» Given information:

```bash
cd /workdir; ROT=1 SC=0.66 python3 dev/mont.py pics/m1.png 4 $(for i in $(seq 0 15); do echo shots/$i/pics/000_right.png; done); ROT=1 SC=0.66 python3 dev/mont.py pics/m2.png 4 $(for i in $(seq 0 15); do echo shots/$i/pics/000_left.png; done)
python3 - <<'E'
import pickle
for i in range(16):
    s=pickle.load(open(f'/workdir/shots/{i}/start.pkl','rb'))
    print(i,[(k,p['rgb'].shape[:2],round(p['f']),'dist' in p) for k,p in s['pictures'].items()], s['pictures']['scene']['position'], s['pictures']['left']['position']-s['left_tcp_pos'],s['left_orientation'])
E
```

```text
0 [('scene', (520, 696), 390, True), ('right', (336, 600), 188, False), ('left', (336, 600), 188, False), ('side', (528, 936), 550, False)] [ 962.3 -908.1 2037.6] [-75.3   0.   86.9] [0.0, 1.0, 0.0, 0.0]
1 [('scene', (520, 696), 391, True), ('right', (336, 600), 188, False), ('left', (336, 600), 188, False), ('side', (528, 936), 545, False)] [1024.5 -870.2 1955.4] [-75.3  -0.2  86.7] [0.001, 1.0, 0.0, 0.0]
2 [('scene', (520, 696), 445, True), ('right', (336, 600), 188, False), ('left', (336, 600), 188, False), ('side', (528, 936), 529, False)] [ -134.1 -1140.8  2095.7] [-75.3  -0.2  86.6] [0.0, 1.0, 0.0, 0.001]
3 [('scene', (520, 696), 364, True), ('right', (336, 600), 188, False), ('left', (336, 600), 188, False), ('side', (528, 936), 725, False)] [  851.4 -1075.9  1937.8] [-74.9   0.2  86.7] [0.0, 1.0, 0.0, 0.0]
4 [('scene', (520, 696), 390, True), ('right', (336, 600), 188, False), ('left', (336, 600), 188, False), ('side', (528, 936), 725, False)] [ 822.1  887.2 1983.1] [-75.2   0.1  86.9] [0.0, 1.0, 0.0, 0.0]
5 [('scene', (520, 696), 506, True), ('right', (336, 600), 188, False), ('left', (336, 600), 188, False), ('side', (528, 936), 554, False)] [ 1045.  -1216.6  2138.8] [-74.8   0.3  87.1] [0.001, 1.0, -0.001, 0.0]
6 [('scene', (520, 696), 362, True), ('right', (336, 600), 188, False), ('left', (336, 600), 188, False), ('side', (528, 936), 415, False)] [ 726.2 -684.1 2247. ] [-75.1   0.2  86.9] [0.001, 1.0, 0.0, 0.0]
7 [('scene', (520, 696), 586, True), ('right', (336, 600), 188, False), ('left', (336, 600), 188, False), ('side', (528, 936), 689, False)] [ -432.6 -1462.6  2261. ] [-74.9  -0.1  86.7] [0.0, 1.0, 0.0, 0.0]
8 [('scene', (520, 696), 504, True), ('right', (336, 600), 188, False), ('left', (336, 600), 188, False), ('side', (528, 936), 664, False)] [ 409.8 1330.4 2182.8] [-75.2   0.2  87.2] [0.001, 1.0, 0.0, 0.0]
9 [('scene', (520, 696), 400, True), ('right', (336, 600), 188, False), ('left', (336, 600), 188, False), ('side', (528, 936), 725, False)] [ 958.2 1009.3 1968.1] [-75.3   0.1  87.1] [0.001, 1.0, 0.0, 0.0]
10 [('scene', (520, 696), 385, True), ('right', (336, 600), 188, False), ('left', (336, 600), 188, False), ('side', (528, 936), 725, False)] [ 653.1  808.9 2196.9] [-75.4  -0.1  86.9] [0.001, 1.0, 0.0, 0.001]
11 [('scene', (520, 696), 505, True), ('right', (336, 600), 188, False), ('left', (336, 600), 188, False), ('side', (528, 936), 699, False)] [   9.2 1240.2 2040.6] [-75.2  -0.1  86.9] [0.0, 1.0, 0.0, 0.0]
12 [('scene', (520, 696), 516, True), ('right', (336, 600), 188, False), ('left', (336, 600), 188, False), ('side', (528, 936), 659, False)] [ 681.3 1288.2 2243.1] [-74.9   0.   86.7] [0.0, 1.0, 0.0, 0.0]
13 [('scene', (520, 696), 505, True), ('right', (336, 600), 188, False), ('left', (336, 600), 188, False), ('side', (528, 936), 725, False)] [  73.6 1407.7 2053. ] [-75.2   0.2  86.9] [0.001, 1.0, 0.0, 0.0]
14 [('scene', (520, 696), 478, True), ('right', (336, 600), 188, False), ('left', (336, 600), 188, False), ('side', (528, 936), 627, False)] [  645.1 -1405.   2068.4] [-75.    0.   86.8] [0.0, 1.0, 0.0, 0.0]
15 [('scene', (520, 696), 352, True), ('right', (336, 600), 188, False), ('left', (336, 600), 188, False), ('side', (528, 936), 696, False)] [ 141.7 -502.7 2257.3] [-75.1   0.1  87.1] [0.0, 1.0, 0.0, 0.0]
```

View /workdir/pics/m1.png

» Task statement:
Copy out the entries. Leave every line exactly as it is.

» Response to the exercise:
```bash
cd /workdir; ROT=1 SC=0.66 python3 dev/mont.py pics/m1.png 4 $(for i in $(seq 0 15); do echo shots/$i/pics/000_right.png; done); ROT=1 SC=0.66 python3 dev/mont.py pics/m2.png 4 $(for i in $(seq 0 15); do echo shots/$i/pics/000_left.png; done)
python3 - <<'E'
import pickle
for i in range(16):
    s=pickle.load(open(f'/workdir/shots/{i}/start.pkl','rb'))
    print(i,[(k,p['rgb'].shape[:2],round(p['f']),'dist' in p) for k,p in s['pictures'].items()], s['pictures']['scene']['position'], s['pictures']['left']['position']-s['left_tcp_pos'],s['left_orientation'])
E
```

```text
0 [('scene', (520, 696), 390, True), ('right', (336, 600), 188, False), ('left', (336, 600), 188, False), ('side', (528, 936), 550, False)] [ 962.3 -908.1 2037.6] [-75.3   0.   86.9] [0.0, 1.0, 0.0, 0.0]
1 [('scene', (520, 696), 391, True), ('right', (336, 600), 188, False), ('left', (336, 600), 188, False), ('side', (528, 936), 545, False)] [1024.5 -870.2 1955.4] [-75.3  -0.2  86.7] [0.001, 1.0, 0.0, 0.0]
2 [('scene', (520, 696), 445, True), ('right', (336, 600), 188, False), ('left', (336, 600), 188, False), ('side', (528, 936), 529, False)] [ -134.1 -1140.8  2095.7] [-75.3  -0.2  86.6] [0.0, 1.0, 0.0, 0.001]
3 [('scene', (520, 696), 364, True), ('right', (336, 600), 188, False), ('left', (336, 600), 188, False), ('side', (528, 936), 725, False)] [  851.4 -1075.9  1937.8] [-74.9   0.2  86.7] [0.0, 1.0, 0.0, 0.0]
4 [('scene', (520, 696), 390, True), ('right', (336, 600), 188, False), ('left', (336, 600), 188, False), ('side', (528, 936), 725, False)] [ 822.1  887.2 1983.1] [-75.2   0.1  86.9] [0.0, 1.0, 0.0, 0.0]
5 [('scene', (520, 696), 506, True), ('right', (336, 600), 188, False), ('left', (336, 600), 188, False), ('side', (528, 936), 554, False)] [ 1045.  -1216.6  2138.8] [-74.8   0.3  87.1] [0.001, 1.0, -0.001, 0.0]
6 [('scene', (520, 696), 362, True), ('right', (336, 600), 188, False), ('left', (336, 600), 188, False), ('side', (528, 936), 415, False)] [ 726.2 -684.1 2247. ] [-75.1   0.2  86.9] [0.001, 1.0, 0.0, 0.0]
7 [('scene', (520, 696), 586, True), ('right', (336, 600), 188, False), ('left', (336, 600), 188, False), ('side', (528, 936), 689, False)] [ -432.6 -1462.6  2261. ] [-74.9  -0.1  86.7] [0.0, 1.0, 0.0, 0.0]
8 [('scene', (520, 696), 504, True), ('right', (336, 600), 188, False), ('left', (336, 600), 188, False), ('side', (528, 936), 664, False)] [ 409.8 1330.4 2182.8] [-75.2   0.2  87.2] [0.001, 1.0, 0.0, 0.0]
9 [('scene', (520, 696), 400, True), ('right', (336, 600), 188, False), ('left', (336, 600), 188, False), ('side', (528, 936), 725, False)] [ 958.2 1009.3 1968.1] [-75.3   0.1  87.1] [0.001, 1.0, 0.0, 0.0]
10 [('scene', (520, 696), 385, True), ('right', (336, 600), 188, False), ('left', (336, 600), 188, False), ('side', (528, 936), 725, False)] [ 653.1  808.9 2196.9] [-75.4  -0.1  86.9] [0.001, 1.0, 0.0, 0.001]
11 [('scene', (520, 696), 505, True), ('right', (336, 600), 188, False), ('left', (336, 600), 188, False), ('side', (528, 936), 699, False)] [   9.2 1240.2 2040.6] [-75.2  -0.1  86.9] [0.0, 1.0, 0.0, 0.0]
12 [('scene', (520, 696), 516, True), ('right', (336, 600), 188, False), ('left', (336, 600), 188, False), ('side', (528, 936), 659, False)] [ 681.3 1288.2 2243.1] [-74.9   0.   86.7] [0.0, 1.0, 0.0, 0.0]
13 [('scene', (520, 696), 505, True), ('right', (336, 600), 188, False), ('left', (336, 600), 188, False), ('side', (528, 936), 725, False)] [  73.6 1407.7 2053. ] [-75.2   0.2  86.9] [0.001, 1.0, 0.0, 0.0]
14 [('scene', (520, 696), 478, True), ('right', (336, 600), 188, False), ('left', (336, 600), 188, False), ('side', (528, 936), 627, False)] [  645.1 -1405.   2068.4] [-75.    0.   86.8] [0.0, 1.0, 0.0, 0.0]
15 [('scene', (520, 696), 352, True), ('right', (336, 600), 188, False), ('left', (336, 600), 188, False), ('side', (528, 936), 696, False)] [ 141.7 -502.7 2257.3] [-75.1   0.1  87.1] [0.0, 1.0, 0.0, 0.0]
```

View /workdir/pics/m1.png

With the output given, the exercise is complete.